Acquired aphasic epilepsy (Landau-Kleffner syndrome). Report of 10 cases

Objective: The association of a language disorder with epilepsy is observed in some circumstance, with or without a causal relationship. In Landau-Kleffner syndrome (LKS), it is estimated that the aphasia is directly caused by epileptic discharges in language areas.

Methods: Ten children with LKS are studied. The clinical and electroencephalographic characteristics in these ten cases were analyzed.

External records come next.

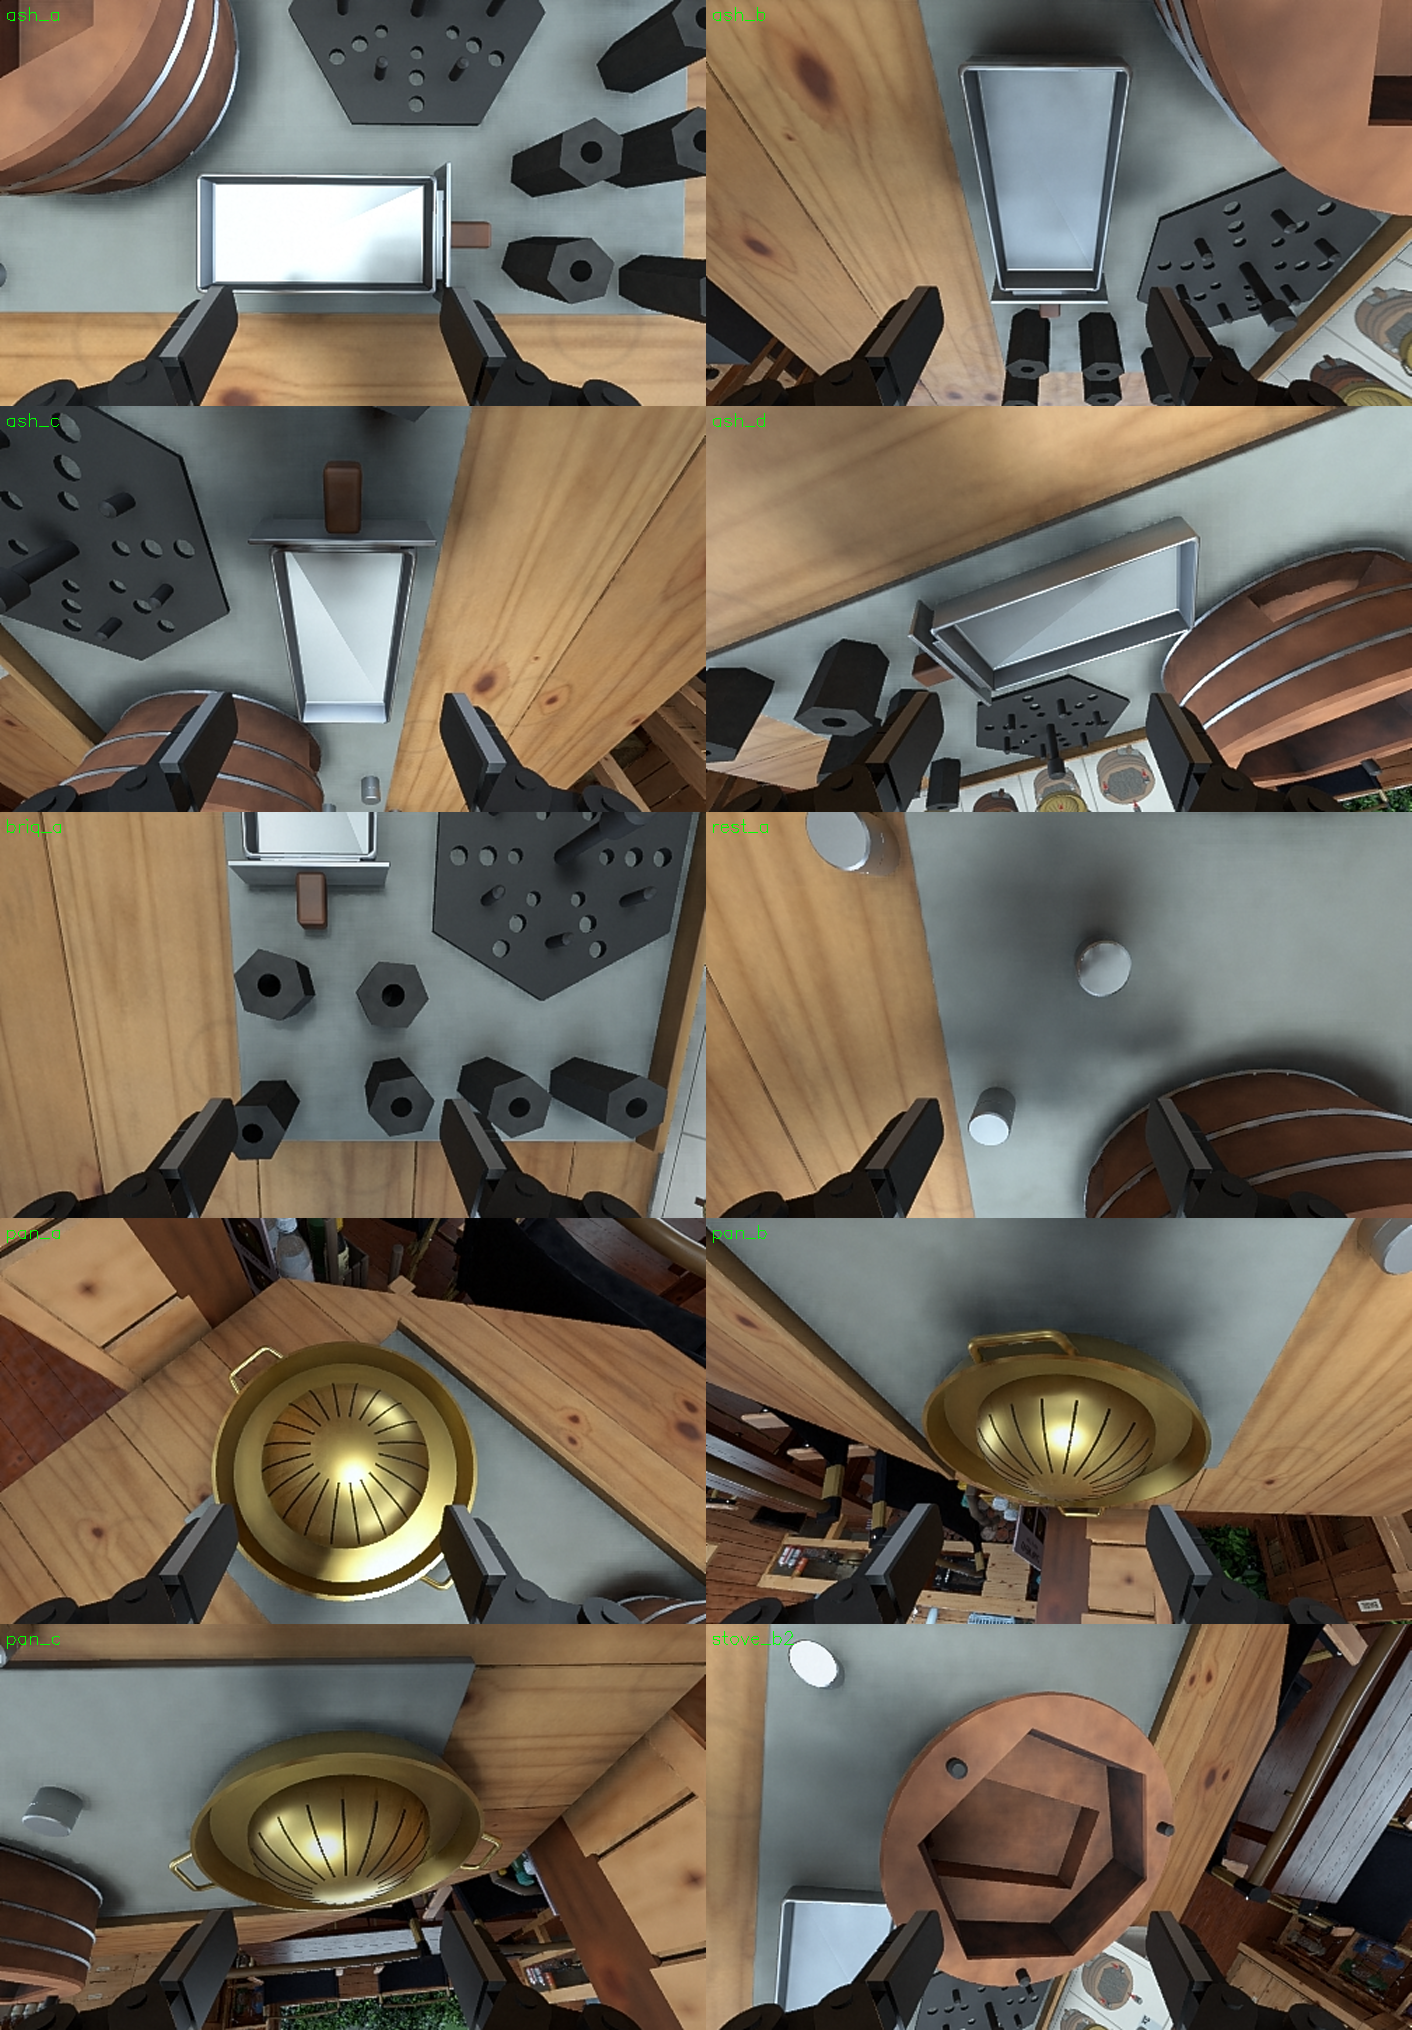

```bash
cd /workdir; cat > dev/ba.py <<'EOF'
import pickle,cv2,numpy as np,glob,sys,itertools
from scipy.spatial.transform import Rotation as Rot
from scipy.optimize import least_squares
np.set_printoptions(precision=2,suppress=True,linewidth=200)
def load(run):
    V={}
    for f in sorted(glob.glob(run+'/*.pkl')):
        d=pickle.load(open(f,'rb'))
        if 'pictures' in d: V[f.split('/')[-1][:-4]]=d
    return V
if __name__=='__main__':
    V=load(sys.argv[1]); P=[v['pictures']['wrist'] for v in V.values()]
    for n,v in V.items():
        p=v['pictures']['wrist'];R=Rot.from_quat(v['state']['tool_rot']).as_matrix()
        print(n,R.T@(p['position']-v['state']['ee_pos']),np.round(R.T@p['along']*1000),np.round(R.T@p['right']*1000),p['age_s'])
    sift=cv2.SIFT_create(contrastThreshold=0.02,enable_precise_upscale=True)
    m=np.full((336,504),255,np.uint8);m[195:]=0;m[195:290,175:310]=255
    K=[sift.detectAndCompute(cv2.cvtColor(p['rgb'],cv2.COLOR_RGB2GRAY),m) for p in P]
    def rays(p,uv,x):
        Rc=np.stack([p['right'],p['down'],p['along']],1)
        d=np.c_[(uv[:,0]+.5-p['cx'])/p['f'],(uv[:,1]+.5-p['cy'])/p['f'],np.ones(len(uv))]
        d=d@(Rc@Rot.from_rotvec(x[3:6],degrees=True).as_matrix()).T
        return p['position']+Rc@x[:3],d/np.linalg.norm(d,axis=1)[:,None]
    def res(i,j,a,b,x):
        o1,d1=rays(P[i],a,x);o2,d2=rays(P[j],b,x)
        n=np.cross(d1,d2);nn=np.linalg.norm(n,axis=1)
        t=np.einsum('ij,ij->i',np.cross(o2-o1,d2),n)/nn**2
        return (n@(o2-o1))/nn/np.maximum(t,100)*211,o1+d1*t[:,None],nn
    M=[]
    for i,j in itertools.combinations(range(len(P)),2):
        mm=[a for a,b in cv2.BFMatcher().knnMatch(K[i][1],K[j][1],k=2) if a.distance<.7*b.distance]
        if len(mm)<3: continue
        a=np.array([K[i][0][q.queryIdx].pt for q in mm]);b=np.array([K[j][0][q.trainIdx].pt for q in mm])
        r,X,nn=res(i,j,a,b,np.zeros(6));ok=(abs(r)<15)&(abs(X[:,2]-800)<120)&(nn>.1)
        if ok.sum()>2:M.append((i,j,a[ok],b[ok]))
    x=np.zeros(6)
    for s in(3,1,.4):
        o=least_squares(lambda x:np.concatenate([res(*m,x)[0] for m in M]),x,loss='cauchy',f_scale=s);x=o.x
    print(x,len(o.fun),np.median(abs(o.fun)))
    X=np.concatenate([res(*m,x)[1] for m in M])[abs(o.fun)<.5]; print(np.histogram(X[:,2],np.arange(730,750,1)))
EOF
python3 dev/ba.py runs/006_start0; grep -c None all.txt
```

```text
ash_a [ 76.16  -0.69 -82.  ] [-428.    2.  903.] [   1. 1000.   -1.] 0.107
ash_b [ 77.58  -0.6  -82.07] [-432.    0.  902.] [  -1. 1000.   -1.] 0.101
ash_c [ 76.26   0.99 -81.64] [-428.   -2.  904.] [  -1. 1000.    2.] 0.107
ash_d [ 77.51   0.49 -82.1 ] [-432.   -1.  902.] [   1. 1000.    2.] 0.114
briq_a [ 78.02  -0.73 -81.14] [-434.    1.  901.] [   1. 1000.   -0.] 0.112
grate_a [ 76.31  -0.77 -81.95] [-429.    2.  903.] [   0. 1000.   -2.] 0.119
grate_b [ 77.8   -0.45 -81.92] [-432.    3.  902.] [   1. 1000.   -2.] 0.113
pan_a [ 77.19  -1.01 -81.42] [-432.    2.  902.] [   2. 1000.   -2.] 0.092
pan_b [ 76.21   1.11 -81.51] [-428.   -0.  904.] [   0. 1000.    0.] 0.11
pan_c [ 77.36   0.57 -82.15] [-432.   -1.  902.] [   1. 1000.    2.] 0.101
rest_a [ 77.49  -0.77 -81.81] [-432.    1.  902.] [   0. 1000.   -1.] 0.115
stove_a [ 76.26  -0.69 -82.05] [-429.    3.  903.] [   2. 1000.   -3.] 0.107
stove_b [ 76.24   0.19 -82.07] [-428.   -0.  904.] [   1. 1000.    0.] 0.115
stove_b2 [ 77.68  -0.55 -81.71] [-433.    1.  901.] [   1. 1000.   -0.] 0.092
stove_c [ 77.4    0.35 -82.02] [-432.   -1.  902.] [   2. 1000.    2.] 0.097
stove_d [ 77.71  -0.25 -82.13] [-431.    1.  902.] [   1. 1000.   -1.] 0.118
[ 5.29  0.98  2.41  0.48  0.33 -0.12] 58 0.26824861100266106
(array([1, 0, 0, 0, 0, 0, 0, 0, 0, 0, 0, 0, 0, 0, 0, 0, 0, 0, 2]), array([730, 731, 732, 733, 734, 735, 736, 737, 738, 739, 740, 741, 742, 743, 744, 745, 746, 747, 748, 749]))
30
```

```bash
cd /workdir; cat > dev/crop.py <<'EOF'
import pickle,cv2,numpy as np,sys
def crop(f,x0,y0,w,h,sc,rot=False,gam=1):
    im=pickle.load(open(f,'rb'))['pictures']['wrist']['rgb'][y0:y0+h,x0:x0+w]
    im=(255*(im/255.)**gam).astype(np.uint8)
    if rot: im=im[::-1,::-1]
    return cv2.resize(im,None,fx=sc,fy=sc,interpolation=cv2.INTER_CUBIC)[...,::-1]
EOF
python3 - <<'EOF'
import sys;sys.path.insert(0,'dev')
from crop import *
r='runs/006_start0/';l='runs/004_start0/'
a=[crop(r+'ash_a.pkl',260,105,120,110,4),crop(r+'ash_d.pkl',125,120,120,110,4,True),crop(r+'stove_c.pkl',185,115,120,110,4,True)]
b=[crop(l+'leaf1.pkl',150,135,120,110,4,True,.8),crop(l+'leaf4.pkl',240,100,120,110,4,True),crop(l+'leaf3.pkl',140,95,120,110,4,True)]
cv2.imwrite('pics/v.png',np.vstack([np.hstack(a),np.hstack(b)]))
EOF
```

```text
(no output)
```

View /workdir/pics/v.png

Results: Aphasia was present between 3 years and 6 years 5 months of age (X: 4 years 8 months) in a progressive form in 8 cases and abruptly in 2 cases. The epileptic seizures present in nine children began between 22 months and 7 years 3 months of age (X: 4 years 1 month). Focal, multifocal and/or generalized discharges, unstable and variable, were frequently noted during awake state EEG records and on EEGs during the sleep state in four children continuous spike waves during 75-80% of slow sleep were observed.

Conclusions: We discuss the importance of the different clinical and EEG findings in the evolution of aphasia which condition the longterm prognosis, emphasizing the value of the discharges on the sleep EEGs. This suggests that LKS could be the severe form of a more widespread age-dependent epileptic syndrome that also includes the CSWS (epilepsy with continuous spike and waves during slow sleep) and the atypical benign partial epilepsy. Three syndromes have cognitive and behavioral manifestations and continuous spike waves during slow sleep.